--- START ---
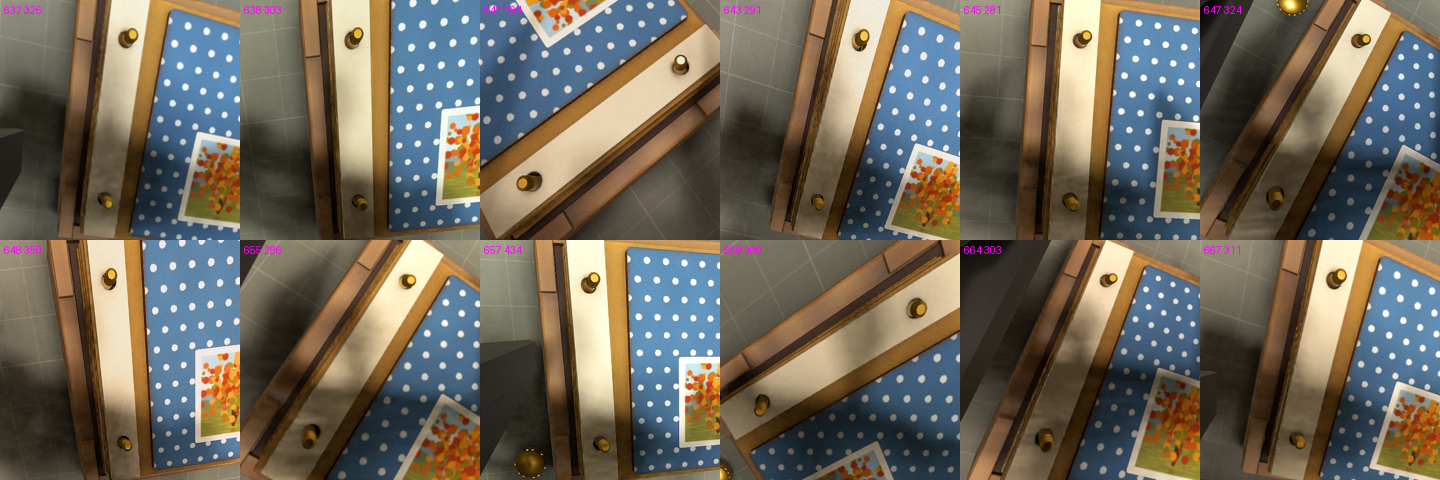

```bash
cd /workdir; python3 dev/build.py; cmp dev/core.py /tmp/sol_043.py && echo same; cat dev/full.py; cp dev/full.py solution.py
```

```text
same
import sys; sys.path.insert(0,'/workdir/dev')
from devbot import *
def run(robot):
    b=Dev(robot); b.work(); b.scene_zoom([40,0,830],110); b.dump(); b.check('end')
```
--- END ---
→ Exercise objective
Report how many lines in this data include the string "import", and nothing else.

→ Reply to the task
2